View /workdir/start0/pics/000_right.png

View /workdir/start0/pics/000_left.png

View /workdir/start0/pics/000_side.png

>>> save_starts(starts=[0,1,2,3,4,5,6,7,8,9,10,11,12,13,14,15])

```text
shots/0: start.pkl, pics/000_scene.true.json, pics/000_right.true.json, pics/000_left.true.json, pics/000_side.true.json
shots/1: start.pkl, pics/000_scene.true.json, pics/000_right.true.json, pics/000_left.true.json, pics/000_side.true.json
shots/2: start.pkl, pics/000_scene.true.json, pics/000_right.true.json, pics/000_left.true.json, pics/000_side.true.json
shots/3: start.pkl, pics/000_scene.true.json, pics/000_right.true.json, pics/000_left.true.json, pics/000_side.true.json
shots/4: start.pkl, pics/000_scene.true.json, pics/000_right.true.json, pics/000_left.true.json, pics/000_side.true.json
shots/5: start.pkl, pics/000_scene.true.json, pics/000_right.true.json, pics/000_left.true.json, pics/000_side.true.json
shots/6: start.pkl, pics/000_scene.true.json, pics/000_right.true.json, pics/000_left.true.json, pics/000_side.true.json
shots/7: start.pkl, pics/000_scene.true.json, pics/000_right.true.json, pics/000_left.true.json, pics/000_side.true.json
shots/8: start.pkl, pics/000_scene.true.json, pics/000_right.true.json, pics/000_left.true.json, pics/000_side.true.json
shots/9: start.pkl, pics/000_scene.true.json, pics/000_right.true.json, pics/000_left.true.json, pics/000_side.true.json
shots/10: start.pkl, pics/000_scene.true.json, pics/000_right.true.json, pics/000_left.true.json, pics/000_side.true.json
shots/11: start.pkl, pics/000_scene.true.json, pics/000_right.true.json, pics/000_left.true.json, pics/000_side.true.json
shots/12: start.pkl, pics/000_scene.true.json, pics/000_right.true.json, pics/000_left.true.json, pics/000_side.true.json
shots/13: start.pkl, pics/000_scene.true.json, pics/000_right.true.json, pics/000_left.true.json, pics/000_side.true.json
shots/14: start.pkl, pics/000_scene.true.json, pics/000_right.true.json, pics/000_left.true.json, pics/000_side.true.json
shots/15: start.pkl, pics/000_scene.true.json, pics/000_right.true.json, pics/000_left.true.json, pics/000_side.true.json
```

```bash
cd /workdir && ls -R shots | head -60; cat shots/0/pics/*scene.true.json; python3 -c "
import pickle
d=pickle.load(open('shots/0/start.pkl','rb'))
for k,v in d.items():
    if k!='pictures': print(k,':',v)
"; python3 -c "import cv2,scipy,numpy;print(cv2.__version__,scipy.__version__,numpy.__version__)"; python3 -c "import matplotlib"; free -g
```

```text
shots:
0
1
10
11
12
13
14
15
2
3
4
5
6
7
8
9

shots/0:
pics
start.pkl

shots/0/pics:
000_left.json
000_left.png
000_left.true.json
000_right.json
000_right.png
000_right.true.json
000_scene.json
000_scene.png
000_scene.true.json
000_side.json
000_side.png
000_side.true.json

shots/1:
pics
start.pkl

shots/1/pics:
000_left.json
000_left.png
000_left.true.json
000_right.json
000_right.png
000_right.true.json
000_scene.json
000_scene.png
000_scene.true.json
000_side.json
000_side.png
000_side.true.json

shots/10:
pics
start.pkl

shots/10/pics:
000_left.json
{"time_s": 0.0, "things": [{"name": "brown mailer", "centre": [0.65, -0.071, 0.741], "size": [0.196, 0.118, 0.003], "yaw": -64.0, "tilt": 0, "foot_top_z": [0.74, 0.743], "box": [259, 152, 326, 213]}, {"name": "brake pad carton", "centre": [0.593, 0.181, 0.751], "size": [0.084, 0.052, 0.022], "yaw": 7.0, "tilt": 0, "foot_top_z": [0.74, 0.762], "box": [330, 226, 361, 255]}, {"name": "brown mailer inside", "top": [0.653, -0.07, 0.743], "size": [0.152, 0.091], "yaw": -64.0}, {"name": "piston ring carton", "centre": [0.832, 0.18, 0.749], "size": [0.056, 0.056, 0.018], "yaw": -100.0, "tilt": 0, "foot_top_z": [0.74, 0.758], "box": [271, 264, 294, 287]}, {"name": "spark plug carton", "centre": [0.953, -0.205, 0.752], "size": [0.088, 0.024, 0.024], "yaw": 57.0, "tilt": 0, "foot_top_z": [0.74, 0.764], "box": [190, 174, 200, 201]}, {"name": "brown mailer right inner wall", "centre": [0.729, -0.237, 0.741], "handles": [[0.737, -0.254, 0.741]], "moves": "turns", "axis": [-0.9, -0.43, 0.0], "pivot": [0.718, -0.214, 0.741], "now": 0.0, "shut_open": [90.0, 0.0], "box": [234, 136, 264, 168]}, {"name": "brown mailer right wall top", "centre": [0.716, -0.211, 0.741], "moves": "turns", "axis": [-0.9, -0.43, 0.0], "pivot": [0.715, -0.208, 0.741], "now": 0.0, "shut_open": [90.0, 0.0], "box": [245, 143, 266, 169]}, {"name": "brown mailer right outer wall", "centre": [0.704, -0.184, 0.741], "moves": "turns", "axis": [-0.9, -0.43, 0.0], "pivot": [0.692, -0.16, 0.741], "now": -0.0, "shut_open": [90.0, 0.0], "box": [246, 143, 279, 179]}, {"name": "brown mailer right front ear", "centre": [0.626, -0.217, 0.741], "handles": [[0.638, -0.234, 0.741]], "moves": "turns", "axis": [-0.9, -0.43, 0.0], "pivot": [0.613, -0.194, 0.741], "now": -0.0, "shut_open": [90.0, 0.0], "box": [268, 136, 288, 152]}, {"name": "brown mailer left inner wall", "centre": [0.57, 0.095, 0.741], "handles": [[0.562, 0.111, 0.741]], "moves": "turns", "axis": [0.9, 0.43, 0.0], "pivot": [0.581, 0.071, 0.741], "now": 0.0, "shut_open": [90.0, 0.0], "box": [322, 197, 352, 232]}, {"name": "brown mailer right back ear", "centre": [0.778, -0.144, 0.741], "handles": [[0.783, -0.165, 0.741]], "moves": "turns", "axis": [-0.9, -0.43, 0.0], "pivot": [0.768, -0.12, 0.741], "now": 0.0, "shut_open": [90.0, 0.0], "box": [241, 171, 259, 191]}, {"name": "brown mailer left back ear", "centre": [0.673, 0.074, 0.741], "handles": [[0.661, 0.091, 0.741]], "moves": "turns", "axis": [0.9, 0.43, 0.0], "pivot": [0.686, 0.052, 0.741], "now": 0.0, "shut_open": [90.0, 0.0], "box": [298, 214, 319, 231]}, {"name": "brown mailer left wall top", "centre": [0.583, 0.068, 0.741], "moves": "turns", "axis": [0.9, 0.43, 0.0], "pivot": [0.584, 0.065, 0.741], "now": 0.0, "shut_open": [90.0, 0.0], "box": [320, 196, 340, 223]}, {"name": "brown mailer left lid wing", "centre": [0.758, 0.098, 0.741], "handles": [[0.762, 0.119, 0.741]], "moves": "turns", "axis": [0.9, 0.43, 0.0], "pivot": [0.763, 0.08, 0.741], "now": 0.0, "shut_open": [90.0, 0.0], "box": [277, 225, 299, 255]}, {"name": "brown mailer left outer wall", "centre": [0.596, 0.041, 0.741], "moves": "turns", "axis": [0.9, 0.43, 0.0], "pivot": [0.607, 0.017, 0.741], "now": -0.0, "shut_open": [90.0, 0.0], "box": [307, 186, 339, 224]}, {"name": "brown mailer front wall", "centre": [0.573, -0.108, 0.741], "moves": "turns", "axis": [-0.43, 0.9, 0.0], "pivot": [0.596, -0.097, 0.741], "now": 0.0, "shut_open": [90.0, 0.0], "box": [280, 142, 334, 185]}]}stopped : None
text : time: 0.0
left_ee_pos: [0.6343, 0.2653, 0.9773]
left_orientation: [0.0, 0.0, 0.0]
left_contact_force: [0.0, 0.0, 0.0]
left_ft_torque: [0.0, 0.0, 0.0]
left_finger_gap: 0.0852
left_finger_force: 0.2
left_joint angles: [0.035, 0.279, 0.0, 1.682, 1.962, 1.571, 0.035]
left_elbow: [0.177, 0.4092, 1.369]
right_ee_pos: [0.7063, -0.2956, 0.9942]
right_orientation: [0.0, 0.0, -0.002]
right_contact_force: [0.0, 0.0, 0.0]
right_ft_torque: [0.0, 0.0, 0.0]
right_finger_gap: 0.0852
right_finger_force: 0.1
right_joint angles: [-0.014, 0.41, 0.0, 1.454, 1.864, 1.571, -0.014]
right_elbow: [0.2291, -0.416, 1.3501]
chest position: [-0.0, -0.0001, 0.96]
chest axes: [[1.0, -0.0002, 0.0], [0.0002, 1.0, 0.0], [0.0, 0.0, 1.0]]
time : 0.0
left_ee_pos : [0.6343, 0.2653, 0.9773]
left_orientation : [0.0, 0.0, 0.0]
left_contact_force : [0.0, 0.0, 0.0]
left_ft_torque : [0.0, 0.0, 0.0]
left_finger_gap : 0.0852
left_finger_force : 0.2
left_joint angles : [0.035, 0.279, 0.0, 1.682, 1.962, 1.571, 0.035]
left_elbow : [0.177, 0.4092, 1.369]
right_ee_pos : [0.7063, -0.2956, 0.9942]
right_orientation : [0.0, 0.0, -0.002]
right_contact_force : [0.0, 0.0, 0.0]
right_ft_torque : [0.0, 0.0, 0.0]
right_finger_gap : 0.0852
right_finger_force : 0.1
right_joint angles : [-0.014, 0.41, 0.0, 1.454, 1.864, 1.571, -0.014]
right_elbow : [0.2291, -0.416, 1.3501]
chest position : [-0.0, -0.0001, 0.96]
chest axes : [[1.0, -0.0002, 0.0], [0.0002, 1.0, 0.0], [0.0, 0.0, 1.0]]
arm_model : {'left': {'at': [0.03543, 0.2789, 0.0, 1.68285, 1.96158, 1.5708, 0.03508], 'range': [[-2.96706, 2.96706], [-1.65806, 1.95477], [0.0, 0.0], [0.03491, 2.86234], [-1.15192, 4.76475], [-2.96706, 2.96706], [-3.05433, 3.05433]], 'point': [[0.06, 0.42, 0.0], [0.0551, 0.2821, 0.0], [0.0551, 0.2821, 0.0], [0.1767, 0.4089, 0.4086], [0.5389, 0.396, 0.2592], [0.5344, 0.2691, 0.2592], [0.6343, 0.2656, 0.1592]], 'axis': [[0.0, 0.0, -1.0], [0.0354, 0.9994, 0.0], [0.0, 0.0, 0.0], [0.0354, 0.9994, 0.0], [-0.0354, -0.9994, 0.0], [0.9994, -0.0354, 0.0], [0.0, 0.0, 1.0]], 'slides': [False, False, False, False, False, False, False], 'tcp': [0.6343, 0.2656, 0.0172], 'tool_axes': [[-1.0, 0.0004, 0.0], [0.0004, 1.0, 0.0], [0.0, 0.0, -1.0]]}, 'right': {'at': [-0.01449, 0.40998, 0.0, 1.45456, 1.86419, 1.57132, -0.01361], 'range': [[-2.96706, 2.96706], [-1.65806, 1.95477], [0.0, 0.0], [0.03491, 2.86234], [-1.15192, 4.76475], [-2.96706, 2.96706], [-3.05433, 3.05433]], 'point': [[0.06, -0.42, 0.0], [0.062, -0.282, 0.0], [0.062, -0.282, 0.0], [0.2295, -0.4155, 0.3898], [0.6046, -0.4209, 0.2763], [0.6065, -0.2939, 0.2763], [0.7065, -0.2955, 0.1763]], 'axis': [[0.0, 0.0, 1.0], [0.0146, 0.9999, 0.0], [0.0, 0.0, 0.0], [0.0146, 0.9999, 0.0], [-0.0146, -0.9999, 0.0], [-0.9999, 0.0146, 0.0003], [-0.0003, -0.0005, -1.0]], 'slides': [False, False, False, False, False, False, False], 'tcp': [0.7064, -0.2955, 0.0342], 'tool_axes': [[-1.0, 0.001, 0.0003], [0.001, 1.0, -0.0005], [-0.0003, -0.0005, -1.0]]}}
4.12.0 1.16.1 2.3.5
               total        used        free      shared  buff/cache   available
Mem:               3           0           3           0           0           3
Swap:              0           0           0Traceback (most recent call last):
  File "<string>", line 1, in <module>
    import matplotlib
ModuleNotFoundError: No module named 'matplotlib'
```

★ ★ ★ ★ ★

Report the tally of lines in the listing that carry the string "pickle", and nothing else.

2